I’ve come to accept that we really are in the last days. Pretty much everything but the Four Horsemen have arrived. Miles wide cracks in the earth, demonic possession, fire and brimstone falling from the sky, mass animal deaths and just about everything in bible prophecy has been appearing daily.
And here I am, crying about how I don’t have that special someone in my life LOL.
I feel like my life is the way it is for a reason and that I wasn’t made for everything that lead up to this, but for everything that happens AFTERWARDS. I have always felt uneasy and alien in this world. Human behavior has never made sense to me, and neither have so many of these social customs that I find stupid and pointless that everyone else places so much importance in. It has all felt FAKE for a long time, like we’ve all been sleepwalking through a dream.
I’m not off the grid- I still have to eat and pay my rent and have a semblance of “normalcy”, but not to come off as nihilistic but it all seems pointless as the world falls apart before our very eyes.

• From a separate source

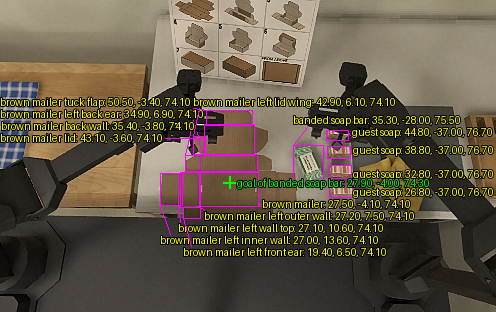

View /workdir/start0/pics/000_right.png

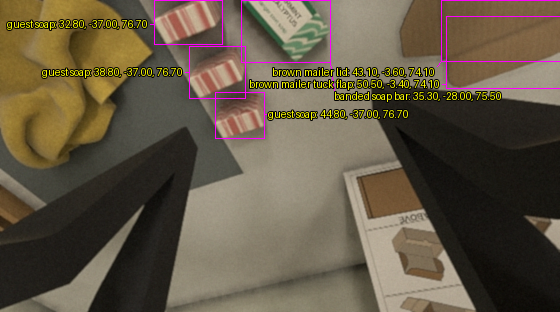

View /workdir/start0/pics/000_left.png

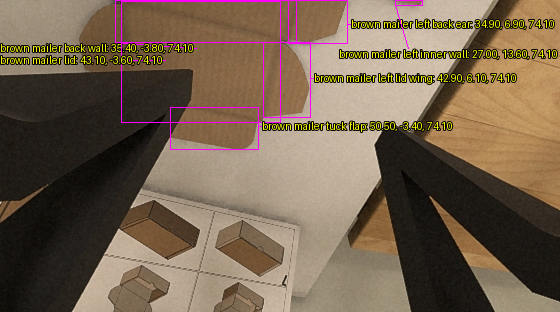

I will still wake up everyday with faith in God because my faith is LITERALLY the ONLY thing keeping me sane and strong at this point. With the Lord beside me, I’m good.
As for love, it’s pretty much forgotten and given up on for me at this point. I’m more focused on surviving and doing the things I love while I’m still breathing.
Hang on tight, it’s about to be a bumpy ride…. 2018 is nuts.